De Vellis confirmed in his Web posting that although Blue State worked for the Obama campaign, he was operating independently when he created the ad, which sparked a sensation when it was unveiled anonymously on the Web video site YouTube. De Vellis wrote that he admired Clinton, D-N.Y., but believed that her campaign was “disingenious,” a description he did not explain.

“The specific point of the ad was that Obama represents a new kind of politics, and that Senator Clinton’s ‘conversation’ is disingenuous,” he wrote. “And the underlying point was that the old political machine no longer holds all the power.”

Political analysts alternatively hailed or criticized it as a turning point in the development of the unregulated world of guerrilla political marketing after it recorded nearly 1.5 million views.

Repercussions may await
The entire episode hangs a cloud over the Obama camp.

Since he arrived on the national political scene, Obama has won convert after convert with a vow to rise above the bare-knuckle fray of politics.

However tenuous, any link to the ad, with its Orwellian image of Clinton as Big Brother, raises questions the Obama camp would rather not face.

In a statement, the Obama campaign said it "had no knowledge and had nothing to do with the creation of the ad."

"Blue State Digital has separated ties with this individual and we have been assured he did no work on our campaign's account," it added.

De Vellis, in a blog he wrote after he had been identified by Huffingtonpost.com, appeared to acknowledge the trouble he had brewed. "I support Senator Obama," he wrote. "I hope he wins the primary. (I recognize that this ad is not his style of politics)."

New age for Internet conflicts
It's not as if Obama's campaign is not willing to mix it up.

Last month, Obama adviser Robert Gibbs referred to the infamous Lincoln Bedroom sleepovers of the Clinton era after the Clinton team demanded that Obama apologize for anti-Clinton remarks by Hollywood producer and Obama backer David Geffen.

And this week, Obama consultant David Axelrod publicly challenged Clinton strategist Mark Penn over his characterization of Obama's stance on the war in Iraq.

The unmasking of de Vellis also cracks the enticing image of the Internet as a freewheeling arena where average citizens engage in vigorous, often provocative, discourse.

“There are thousands of other people who could have made this ad, and I guarantee that more ads like it — by people of all political persuasions — will follow. This shows that the future of American politics rests in the hands of ordinary citizens,” de Vellis wrote, adding: “This ad was not the first citizen ad, and it will not be the last. The game has changed.”

De Vellis said he acted like any techno-savvy, politically attuned Web surfer. He said he worked on a Sunday in his apartment, using his Mac computer and video editing software to alter an updated version of a classic Apple ad that aired during the Super Bowl in 1984.

But the fact remains that de Vellis was a political professional. He had worked for Democratic Rep. Sherrod Brown in his successful campaign for U.S. Senate in Ohio. And he was working for a firm with political clients, including Obama.

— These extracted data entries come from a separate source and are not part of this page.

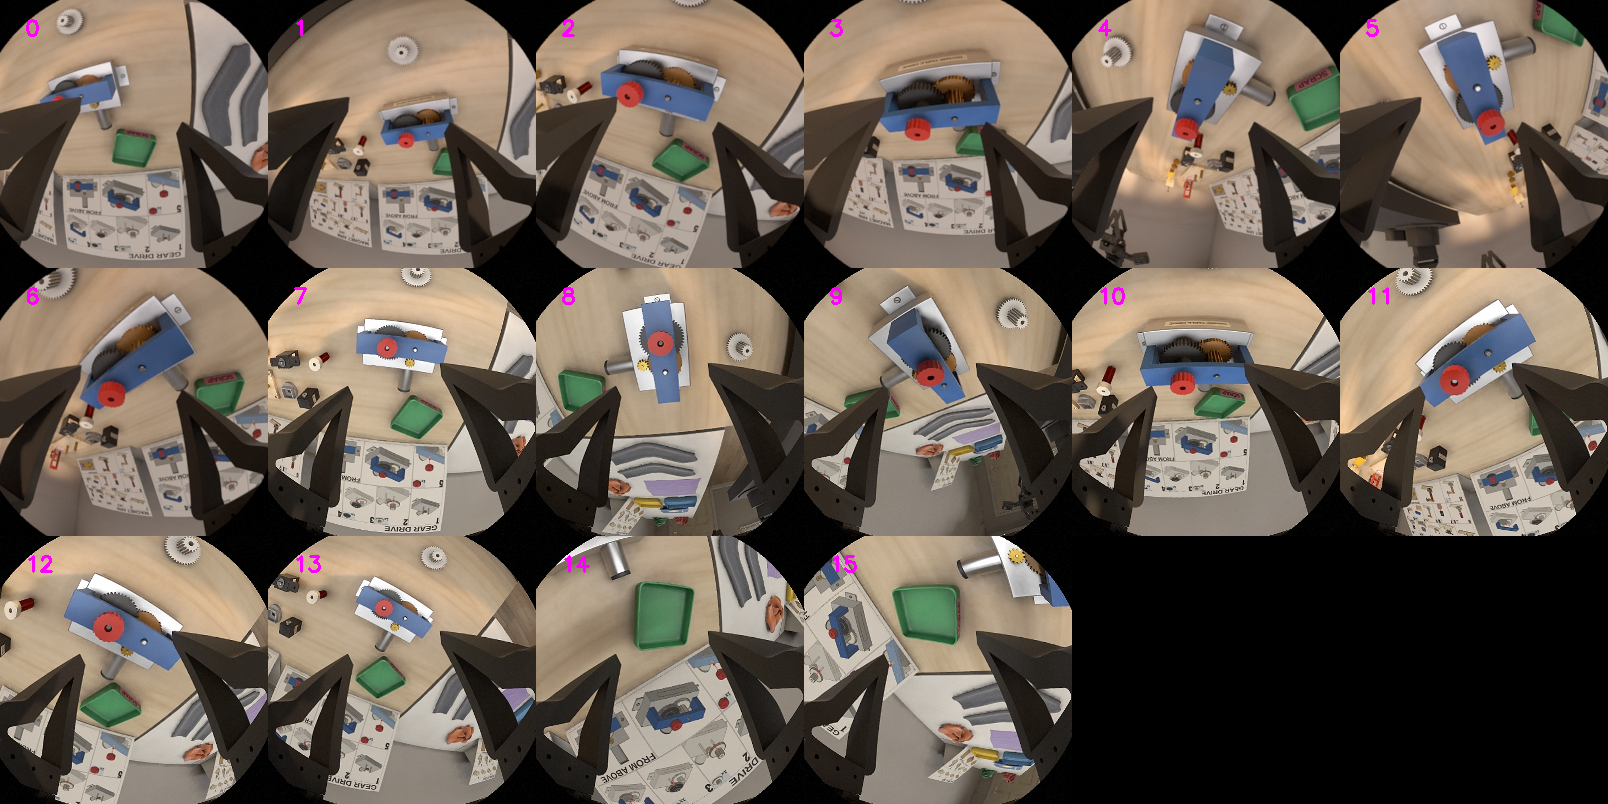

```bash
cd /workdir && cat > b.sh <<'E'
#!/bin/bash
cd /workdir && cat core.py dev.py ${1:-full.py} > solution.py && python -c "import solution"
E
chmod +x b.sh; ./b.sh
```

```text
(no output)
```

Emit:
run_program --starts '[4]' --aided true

"Obviously some people are going to look at this and see that I'm working in politics and they'll think that it's kind of disingenuous or not genuine," de Vellis said in an interview with The Associated Press. "I still think that ordinary citizens can change politics. It could have been anyone else who could have made this ad."

The ad portrayed Clinton on a huge television screen addressing an audience that sat in a trancelike state. A female athlete, running ahead of storm troopers, sprints into the auditorium and tosses a hammer at the screen, destroying Clinton's image. "On January 14th the Democratic primary will begin," the text states. "And you will see why 2008 isn't going to be like '1984.'" It signs off with "BarackObama.com"

In the interview, and later in a blog written for the Huffington Post, de Vellis expressed pride in his creation, while acknowledging that his employers are "disappointed and angry at me, and deservedly so."

"It changes the trajectory of my career," he said.